Todavia, deve-se considerar que nossa república é e permanece imperfeita, sendo construída a cada dia. Em um mundo ideal, todas estas emendas parlamentares deveriam ser expurgadas e o orçamento, sob a correta e necessária condução do Poder Legislativo, deveria dirigir os recursos públicos de acordo com as políticas públicas (leia-se: de todos) e não para objetivos pessoais (individuais) ou mesmo de um grupo de parlamentares (coletivas).
Ocorre que nos dias atuais, acabar com todas essas emendas parlamentares que possuem amparo constitucional é um sonho. Já será uma vitória se conseguirmos acabar com as emendas de relator, que não tem assento na Constituição.

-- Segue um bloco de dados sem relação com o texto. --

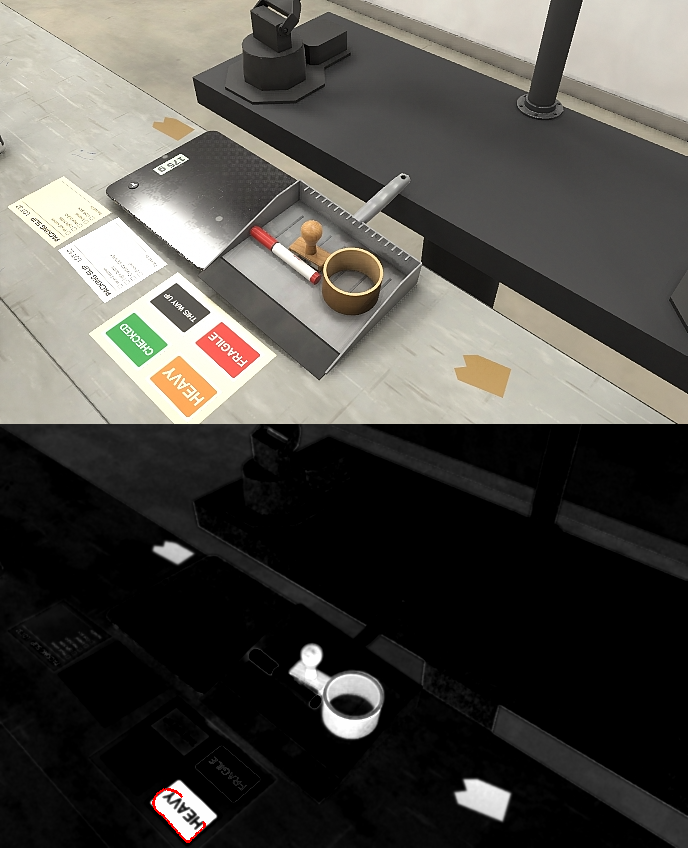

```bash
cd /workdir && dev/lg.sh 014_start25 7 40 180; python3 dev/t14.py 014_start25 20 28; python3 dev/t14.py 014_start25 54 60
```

Logo, qual a alternativa política para solucionar o problema parlamentar que ocorrerá, caso o STF julgue inconstitucionais as emendas de relator?
Vislumbro uma alternativa: ampliar o valor das emendas parlamentares individuais e coletivas, que estão ao alcance de todos os parlamentares, sejam da situação ou da oposição, e expressamente vincular seu uso às políticas públicas (leia-se: de todos) que forem criadas ou estiverem sendo desenvolvidas.
Assim, caso haja uma política pública na área de saúde para ampliação de vacinação, os parlamentares que desejarem poderão dirigir suas emendas individuais ou coletivas para acrescer valores ao que está sendo planejado ou executado, sem poder criar despesas fora do planejamento governamental. Se a base eleitoral daquele parlamentar for na cidade de Curralinho, no estado do Pará, ou na cidade de Monte Aprazível, no estado de São Paulo, ele poderá aumentar os recursos já alocados dentro do planejamento governamental para aquela específica política de saúde pública.
Vejam que tal proposta é bastante diferente do sistema atual, de orçamento secreto, vinculado às emendas de relator, pois estas (1) não valem para todos, só para os que apoiam o governo naquela votação; (2) e os recursos podem ser dirigidos conforme o interesse do parlamentar, descasado de qualquer planejamento governamental. O que se propõe respeitará a isonomia, pois todos terão igual acesso aos recursos e reforçará as políticas públicas em curso – além de permitir que o parlamentar tire fotos e espalhe outdoors informando que aumentou os recursos para tal ou qual finalidade.
Enfim, não é a solução ideal, mas é a possível. E desmontará a bomba atômica do orçamento secreto que está corroendo nossa democracia.
Fernando Facury Scaff é professor titular de Direito Financeiro da Universidade de São Paulo (USP), advogado e sócio do escritório Silveira, Athias, Soriano de Mello, Bentes, Lobato & Scaff Advogados.
Texto originalmente publicado na Revista Consultor Jurídico em 08 de novembro de 2022.